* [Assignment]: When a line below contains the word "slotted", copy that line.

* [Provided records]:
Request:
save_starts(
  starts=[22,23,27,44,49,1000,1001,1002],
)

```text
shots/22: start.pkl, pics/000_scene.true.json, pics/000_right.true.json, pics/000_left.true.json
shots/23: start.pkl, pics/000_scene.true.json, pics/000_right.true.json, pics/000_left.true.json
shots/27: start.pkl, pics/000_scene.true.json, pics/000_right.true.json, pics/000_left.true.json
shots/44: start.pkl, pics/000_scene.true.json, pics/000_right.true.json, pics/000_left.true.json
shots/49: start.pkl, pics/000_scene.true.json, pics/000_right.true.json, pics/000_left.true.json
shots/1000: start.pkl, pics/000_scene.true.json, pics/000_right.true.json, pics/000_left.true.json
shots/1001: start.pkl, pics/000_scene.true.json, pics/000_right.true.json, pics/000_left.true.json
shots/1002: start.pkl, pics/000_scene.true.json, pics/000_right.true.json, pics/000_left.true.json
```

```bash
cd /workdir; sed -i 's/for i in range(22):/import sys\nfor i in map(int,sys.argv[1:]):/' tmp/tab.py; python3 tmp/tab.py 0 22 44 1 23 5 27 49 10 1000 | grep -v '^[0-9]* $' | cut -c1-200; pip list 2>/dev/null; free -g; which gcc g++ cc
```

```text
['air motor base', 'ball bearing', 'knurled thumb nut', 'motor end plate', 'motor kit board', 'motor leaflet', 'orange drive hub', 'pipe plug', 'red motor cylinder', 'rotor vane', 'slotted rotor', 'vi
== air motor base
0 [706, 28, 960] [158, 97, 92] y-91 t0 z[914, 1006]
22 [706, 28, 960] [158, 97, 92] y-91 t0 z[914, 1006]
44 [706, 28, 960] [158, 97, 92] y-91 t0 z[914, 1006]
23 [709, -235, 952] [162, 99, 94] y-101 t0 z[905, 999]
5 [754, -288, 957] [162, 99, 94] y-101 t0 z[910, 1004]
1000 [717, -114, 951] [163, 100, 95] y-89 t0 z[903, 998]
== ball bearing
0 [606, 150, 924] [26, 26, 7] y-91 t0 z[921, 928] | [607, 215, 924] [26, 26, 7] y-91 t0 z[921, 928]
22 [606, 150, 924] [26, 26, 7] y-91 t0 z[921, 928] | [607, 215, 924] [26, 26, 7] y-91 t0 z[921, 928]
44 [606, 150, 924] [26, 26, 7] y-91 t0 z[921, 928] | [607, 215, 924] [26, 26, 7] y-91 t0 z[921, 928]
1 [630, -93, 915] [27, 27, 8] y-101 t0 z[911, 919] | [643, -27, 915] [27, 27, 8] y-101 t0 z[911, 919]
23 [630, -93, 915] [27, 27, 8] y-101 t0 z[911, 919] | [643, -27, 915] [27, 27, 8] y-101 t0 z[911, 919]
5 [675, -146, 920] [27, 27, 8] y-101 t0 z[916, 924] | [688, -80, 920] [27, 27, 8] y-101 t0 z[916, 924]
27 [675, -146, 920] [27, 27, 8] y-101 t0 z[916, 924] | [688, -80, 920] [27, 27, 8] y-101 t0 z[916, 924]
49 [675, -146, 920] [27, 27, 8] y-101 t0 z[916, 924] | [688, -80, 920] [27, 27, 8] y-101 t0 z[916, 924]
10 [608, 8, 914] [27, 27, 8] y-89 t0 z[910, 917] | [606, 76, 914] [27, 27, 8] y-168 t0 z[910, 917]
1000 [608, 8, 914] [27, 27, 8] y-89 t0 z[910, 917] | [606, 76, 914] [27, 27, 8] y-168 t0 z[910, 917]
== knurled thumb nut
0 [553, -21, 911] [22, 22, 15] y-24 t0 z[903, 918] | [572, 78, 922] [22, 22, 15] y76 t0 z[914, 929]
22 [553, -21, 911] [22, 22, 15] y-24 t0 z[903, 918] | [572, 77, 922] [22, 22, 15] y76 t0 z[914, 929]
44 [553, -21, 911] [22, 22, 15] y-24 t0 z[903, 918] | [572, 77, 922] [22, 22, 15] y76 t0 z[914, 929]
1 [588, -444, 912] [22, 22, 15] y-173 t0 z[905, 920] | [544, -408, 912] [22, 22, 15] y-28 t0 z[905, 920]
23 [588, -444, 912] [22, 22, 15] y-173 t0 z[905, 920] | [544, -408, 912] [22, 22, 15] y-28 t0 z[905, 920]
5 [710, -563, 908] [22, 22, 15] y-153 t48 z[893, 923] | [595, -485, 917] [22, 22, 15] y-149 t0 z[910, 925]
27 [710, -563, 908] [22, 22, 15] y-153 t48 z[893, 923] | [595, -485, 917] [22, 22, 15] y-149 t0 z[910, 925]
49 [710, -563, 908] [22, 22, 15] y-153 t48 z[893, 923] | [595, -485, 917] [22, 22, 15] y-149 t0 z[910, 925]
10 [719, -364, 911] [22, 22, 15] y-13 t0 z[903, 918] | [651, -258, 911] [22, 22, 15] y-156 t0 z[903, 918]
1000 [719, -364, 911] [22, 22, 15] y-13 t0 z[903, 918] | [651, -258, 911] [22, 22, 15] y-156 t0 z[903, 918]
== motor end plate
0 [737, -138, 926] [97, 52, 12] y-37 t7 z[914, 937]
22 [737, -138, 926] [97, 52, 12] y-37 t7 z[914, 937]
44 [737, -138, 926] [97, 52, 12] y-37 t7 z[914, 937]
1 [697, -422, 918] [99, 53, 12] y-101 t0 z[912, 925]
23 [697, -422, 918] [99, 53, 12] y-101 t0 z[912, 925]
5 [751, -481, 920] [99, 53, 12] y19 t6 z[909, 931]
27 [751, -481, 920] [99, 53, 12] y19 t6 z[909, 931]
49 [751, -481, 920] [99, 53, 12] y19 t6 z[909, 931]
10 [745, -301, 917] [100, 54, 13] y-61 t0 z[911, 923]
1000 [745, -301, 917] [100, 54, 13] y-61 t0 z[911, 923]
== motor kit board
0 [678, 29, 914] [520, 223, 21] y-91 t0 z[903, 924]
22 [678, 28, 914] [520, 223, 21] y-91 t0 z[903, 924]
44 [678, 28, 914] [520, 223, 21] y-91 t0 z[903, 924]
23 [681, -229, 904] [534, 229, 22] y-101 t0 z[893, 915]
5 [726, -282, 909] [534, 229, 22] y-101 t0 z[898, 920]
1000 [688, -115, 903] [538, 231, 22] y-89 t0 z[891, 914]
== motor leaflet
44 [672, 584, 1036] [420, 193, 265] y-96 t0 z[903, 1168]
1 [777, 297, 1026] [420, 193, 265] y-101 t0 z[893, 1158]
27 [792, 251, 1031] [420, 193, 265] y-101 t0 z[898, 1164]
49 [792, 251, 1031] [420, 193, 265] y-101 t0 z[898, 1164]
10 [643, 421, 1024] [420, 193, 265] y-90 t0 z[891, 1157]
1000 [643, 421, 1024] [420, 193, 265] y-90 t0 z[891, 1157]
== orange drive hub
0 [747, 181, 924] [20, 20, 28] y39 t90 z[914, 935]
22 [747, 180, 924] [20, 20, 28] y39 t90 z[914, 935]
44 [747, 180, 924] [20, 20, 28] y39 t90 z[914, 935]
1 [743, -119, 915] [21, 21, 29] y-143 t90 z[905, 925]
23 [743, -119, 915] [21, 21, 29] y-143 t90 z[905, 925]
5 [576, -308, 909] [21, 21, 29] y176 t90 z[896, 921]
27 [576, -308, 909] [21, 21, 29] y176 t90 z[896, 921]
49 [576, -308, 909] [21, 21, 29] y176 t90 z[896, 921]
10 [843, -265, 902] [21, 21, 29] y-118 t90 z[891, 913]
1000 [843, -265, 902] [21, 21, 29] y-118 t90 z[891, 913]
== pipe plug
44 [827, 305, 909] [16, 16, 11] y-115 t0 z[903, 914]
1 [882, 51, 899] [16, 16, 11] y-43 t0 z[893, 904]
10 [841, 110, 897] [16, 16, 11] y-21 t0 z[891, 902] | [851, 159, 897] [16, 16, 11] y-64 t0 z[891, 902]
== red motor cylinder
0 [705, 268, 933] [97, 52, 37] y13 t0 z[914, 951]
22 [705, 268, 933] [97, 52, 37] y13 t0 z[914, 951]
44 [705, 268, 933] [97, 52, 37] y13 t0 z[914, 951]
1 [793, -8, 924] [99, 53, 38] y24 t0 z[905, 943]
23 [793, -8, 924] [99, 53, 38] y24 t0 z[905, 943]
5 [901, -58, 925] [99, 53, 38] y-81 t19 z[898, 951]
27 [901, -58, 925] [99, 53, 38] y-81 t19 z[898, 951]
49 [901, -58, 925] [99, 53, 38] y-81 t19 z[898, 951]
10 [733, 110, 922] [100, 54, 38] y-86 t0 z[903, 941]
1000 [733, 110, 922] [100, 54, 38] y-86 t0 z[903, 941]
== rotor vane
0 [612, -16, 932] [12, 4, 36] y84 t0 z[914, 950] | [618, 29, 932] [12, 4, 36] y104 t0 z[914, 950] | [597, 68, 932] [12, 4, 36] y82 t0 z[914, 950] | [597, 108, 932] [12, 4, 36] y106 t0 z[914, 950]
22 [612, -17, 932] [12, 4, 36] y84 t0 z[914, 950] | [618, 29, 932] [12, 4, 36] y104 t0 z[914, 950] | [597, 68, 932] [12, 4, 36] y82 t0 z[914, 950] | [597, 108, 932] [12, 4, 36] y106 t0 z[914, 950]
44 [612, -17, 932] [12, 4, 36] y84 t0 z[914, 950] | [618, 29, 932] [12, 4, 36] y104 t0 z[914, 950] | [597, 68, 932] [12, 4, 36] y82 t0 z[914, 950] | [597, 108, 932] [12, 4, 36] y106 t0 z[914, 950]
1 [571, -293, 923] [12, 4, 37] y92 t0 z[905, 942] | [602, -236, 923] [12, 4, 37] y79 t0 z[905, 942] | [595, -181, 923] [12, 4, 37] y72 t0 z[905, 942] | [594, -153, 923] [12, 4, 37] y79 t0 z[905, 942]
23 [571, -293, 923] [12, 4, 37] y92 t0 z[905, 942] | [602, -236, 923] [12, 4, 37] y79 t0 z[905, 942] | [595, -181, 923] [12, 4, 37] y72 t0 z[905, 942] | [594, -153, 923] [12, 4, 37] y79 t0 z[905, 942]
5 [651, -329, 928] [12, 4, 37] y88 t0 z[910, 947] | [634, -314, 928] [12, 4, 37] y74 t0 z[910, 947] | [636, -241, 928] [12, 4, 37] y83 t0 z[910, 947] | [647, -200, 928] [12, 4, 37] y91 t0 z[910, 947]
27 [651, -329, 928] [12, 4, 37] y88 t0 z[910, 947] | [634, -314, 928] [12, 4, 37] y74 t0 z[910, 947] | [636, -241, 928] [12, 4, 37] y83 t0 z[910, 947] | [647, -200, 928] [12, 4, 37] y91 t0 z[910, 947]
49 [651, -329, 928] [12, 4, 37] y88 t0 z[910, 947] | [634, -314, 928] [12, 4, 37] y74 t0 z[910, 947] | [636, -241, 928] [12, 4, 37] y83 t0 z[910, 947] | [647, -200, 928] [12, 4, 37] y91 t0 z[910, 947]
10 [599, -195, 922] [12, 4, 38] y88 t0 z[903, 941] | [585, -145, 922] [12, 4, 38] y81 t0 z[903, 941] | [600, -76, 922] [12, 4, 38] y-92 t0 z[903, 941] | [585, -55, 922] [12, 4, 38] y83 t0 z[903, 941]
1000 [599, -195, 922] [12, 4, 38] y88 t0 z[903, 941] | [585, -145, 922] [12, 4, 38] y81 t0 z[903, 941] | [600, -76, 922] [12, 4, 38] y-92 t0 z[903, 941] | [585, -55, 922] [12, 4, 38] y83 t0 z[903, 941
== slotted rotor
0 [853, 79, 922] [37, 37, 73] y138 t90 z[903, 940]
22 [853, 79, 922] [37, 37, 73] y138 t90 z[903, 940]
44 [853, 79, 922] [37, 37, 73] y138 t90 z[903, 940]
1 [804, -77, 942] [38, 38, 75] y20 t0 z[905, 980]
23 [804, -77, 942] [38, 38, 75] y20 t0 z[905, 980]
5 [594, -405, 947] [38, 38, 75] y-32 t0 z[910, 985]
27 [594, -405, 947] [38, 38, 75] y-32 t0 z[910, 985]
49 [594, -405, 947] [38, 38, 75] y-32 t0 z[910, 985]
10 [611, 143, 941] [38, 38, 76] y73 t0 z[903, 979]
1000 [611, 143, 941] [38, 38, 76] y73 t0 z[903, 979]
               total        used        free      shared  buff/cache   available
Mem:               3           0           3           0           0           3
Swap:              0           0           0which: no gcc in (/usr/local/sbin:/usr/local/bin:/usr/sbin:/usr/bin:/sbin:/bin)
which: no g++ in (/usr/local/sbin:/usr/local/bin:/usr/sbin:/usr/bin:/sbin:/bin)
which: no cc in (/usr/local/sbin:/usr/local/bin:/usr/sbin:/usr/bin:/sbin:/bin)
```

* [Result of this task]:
['air motor base', 'ball bearing', 'knurled thumb nut', 'motor end plate', 'motor kit board', 'motor leaflet', 'orange drive hub', 'pipe plug', 'red motor cylinder', 'rotor vane', 'slotted rotor', 'vi
== slotted rotor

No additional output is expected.